Les acquisitions scolaires picturales satisfaites, plutôt que de vouloir s’inscrire dans le mouvement des nouveaux surréalistes contemporains, JYB préfère vivre son autonomie, s’excluant par là même de toutes écoles et de tous mouvements à la mode.

D’ailleurs, il ne manque pas de citer un artiste peintre qu’il affectionne, Clovis Trouille : « Tournez le dos aux écoles, n’adhérez qu’à vous-même, chaque artiste a son secret en lui qu’il lui faut découvrir. »

Alors, JYB préfère qualifier son art de « réalité augmentée post-onirique ». Pour renforcer cela, il cite Artaud qui écrivait dans son Van Gogh : « La réalité est de beaucoup supérieure à toute surréalité. »

Pour JYB, la vie le prouve tous les jours. Nul besoin pour JYB d’utiliser pour ses tableaux les artifices voire les facéties de certains surréalistes de renom, pas plus que de chercher à satisfaire à un réalisme photographique telle l’écriture des hyperréalistes américains. Selon lui, cela n’apporterait rien de plus, même s’il consent à employer des formes ou des motifs académiques à des fins subversives ou pédagogiques pour une meilleure compréhension du message à délivrer.
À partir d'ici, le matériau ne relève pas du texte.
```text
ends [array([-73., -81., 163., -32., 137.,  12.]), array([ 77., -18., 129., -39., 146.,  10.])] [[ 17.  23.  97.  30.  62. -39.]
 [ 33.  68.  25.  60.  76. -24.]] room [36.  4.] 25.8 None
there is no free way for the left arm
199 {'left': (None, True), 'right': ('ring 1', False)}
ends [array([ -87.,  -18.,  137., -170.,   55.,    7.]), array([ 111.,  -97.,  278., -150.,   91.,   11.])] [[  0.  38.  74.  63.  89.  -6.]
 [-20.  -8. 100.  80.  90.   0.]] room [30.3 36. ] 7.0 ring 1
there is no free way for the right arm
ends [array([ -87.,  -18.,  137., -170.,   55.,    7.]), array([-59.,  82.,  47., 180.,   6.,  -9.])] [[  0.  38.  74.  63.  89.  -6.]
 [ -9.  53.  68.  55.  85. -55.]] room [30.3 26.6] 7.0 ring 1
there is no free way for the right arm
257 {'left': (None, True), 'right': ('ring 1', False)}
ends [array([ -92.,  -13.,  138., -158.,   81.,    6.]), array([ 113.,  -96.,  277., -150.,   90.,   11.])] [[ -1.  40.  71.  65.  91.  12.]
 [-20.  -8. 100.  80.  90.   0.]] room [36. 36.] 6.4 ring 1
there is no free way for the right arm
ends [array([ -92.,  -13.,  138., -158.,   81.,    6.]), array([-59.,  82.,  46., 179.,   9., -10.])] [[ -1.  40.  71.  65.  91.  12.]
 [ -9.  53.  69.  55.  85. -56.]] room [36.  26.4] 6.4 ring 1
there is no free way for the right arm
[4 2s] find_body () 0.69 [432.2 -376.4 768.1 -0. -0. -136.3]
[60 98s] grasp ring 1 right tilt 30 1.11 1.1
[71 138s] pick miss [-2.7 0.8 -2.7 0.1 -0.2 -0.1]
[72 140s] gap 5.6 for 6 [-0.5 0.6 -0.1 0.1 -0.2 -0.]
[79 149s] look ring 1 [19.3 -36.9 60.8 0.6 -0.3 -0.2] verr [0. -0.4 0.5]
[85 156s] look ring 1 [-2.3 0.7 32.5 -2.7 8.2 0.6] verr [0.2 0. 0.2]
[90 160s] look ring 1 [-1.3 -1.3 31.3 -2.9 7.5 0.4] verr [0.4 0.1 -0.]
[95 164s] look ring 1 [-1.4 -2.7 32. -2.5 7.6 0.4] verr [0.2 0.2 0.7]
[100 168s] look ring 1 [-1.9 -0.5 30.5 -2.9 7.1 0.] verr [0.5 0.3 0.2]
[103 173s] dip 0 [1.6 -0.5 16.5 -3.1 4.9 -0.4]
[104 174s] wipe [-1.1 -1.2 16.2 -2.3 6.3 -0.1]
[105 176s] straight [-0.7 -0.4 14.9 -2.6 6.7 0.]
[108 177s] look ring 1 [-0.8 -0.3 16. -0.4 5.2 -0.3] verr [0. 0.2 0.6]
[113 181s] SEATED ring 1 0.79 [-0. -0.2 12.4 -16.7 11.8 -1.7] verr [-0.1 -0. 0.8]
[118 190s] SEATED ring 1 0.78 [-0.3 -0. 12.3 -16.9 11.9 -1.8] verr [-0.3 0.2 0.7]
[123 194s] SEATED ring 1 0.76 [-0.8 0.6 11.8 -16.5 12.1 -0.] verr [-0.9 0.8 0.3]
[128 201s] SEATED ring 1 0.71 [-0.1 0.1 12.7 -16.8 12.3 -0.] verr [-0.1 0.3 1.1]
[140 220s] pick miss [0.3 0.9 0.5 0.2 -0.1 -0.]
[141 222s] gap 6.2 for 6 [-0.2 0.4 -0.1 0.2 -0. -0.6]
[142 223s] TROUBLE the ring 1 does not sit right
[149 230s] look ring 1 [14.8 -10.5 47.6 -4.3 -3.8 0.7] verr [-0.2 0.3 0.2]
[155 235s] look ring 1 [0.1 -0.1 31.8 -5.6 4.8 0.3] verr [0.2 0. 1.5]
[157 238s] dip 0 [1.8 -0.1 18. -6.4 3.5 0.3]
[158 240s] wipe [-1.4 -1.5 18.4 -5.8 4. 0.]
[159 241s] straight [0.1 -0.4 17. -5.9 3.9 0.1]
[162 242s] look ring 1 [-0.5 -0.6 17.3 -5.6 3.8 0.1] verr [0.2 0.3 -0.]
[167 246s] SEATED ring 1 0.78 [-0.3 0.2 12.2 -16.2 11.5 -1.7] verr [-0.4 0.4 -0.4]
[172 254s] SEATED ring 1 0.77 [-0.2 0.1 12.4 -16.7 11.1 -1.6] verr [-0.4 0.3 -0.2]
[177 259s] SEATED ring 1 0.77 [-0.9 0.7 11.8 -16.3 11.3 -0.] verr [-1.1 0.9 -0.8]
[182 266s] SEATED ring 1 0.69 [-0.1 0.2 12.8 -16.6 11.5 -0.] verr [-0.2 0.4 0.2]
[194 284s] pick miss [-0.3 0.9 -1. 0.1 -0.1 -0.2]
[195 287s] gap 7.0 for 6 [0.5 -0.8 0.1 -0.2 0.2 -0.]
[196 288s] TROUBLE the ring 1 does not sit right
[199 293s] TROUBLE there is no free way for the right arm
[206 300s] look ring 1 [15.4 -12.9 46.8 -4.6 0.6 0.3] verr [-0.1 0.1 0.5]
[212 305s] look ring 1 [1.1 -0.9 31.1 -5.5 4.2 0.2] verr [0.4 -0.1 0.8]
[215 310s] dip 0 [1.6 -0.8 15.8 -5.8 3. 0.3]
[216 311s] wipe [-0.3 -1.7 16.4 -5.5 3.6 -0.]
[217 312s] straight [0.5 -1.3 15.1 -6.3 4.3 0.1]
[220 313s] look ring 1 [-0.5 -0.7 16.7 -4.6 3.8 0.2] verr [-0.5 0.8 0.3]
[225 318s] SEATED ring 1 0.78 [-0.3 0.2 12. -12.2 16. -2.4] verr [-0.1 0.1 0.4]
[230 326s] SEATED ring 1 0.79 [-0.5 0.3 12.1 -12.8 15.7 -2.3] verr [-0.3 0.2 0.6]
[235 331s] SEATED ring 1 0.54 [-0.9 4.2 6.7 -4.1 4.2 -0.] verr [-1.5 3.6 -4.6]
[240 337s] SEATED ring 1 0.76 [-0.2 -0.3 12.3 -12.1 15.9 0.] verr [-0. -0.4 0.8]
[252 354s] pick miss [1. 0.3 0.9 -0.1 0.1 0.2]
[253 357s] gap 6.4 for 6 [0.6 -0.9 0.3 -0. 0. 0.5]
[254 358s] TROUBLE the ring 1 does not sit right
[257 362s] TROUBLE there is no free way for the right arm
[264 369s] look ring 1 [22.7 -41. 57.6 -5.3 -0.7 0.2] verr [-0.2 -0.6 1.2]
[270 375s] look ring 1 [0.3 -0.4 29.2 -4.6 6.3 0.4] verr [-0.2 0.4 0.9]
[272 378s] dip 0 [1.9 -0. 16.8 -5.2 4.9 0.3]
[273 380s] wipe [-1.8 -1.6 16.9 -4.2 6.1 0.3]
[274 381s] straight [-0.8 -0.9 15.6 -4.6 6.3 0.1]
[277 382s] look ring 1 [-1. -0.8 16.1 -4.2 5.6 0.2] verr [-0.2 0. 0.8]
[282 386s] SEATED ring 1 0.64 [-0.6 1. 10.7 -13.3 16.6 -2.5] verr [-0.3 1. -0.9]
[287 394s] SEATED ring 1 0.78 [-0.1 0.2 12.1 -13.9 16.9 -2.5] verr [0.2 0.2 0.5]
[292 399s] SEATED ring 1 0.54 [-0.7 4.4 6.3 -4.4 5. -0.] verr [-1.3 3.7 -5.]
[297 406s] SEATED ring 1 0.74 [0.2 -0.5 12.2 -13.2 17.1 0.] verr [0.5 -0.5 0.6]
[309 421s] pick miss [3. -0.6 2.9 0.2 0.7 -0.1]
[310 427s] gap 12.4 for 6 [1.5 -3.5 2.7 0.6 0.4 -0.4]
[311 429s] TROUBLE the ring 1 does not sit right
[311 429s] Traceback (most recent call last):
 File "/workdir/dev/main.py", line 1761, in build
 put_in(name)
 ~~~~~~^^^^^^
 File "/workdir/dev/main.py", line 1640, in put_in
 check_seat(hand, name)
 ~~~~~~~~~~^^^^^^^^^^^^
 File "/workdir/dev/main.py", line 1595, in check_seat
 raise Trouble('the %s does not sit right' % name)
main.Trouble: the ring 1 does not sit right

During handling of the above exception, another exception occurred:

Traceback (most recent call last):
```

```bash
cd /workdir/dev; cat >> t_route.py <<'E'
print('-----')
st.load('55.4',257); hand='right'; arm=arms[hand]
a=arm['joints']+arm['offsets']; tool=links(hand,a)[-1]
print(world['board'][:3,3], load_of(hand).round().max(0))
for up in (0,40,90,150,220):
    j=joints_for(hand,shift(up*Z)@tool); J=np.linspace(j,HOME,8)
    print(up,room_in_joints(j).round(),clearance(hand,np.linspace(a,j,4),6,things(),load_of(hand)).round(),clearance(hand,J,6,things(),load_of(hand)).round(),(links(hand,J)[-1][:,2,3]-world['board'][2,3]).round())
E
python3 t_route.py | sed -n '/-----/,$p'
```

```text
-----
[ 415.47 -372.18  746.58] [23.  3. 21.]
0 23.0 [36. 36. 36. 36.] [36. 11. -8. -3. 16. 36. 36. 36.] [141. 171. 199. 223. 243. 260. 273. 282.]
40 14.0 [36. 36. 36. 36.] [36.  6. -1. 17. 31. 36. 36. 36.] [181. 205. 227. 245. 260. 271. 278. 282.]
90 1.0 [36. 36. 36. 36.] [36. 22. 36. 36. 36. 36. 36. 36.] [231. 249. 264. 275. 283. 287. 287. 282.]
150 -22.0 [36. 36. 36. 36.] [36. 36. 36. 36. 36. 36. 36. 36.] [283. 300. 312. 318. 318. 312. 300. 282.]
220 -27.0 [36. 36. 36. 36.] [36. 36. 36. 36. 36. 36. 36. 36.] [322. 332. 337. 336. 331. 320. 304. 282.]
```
Ainsi JYB pense-t-il réunir le paysage physique et le paysage mental pour retendre petit à petit le fil de l’horizon qui sépare ces deux univers.

Les portes s’ouvrent sur de nouvelles perspectives pour JYB. Laissons-le naviguer dans la sphère où se côtoient réalité, imaginaire, émotion où la sensation du moi libéré et rebelle de l’artiste nous livre le meilleur au-delà des limites du conventionnel pour le plus grand plaisir des yeux et de l’esprit du spectateur.